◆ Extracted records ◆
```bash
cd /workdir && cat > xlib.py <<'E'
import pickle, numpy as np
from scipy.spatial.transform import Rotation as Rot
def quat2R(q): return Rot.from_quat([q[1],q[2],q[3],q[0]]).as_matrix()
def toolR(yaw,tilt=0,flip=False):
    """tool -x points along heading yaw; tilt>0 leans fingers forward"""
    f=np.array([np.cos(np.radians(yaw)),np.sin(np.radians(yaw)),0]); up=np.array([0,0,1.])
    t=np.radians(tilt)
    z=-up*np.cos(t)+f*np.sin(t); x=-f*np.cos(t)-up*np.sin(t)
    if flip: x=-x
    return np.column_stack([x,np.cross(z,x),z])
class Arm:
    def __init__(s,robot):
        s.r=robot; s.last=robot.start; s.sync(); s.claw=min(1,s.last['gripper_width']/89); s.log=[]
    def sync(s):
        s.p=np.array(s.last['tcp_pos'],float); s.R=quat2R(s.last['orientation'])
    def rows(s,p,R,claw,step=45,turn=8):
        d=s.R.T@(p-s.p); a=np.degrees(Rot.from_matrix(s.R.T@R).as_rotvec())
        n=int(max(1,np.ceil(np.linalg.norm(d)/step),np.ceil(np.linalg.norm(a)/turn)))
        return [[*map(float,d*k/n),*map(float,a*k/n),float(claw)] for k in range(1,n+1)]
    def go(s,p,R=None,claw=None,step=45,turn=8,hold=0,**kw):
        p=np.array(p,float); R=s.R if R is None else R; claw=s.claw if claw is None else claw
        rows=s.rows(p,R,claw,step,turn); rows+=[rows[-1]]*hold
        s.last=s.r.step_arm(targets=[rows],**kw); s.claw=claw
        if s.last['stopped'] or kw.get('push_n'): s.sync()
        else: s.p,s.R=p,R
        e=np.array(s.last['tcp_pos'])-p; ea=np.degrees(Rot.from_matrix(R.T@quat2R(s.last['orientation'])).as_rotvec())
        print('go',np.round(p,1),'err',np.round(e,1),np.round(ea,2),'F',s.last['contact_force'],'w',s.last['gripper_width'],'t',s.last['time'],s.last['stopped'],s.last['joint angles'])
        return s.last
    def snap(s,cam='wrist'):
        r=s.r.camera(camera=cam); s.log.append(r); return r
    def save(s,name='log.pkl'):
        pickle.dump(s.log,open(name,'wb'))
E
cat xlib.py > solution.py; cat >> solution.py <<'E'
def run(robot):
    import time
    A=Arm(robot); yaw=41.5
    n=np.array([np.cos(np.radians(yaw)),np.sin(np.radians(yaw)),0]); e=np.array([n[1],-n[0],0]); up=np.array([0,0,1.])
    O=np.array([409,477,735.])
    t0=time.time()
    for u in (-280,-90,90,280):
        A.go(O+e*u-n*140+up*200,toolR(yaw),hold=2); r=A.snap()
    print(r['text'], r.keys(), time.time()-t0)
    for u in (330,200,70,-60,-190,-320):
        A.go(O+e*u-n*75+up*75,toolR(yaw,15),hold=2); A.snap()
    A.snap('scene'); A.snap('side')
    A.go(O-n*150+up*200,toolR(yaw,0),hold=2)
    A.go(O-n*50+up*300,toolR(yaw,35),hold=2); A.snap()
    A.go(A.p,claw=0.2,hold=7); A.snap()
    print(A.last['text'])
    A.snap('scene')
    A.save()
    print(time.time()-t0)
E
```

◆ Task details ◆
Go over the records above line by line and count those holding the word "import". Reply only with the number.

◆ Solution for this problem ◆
3